Edward Luttwak has been claiming that China is so dependent on food imports from the US and its allies (such as Australia) that it would quickly run low on food during a war, or even just an embargo. He uses this in support of the claim that, if rational, China will not launch a war over Taiwan:

>China imports much of its protein from US/allies (150 million metric tonnes/annum of meat, soy, not easily smuggled) It can reduce fuel use + increase fuel imports from Ru/Kazakh .But today's Chinese would starve on a Mao diet & its vast rice stocks will not do. Empty threats

(https://twitter.com/ELuttwak/status/1553403264959483904)

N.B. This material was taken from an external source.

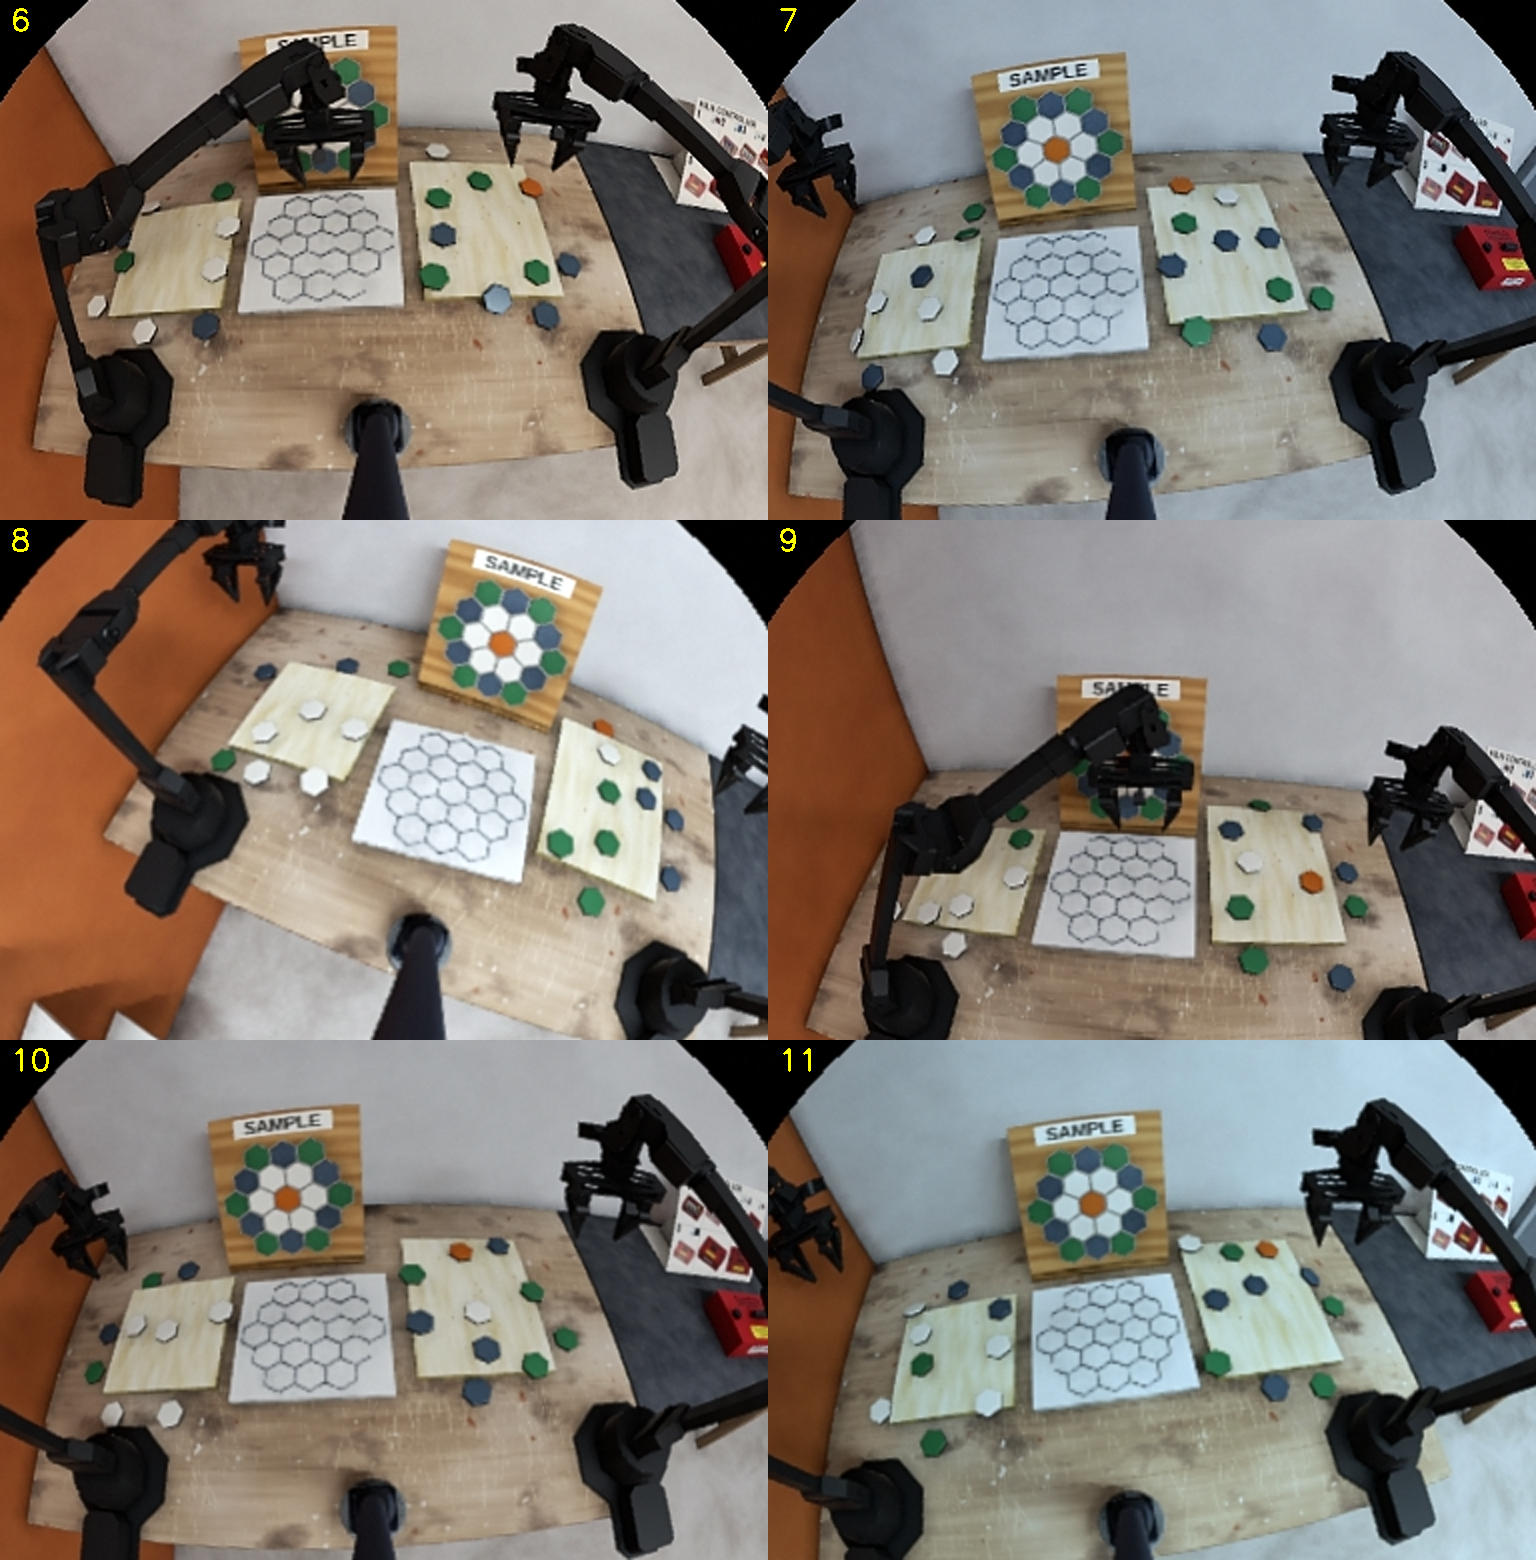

So I've looked into China's meat consumption:

>... in the 1960s, the average Chinese person consumed less than 5 kg of meat annually. But as in comes soared following Deng Xiaoping’s market-driven “reform and opening” of the late 1970s, consumption rose to 20 kg per capita by the late 1980s and has now reached 63 kg. Today, China consumes 28% of the world’s meat, including half of all pork.

(https://time.com/5930095/china-plant-based-meat/)

Meat tends to be more expensive per calorie, partly because it requires more land per calorie.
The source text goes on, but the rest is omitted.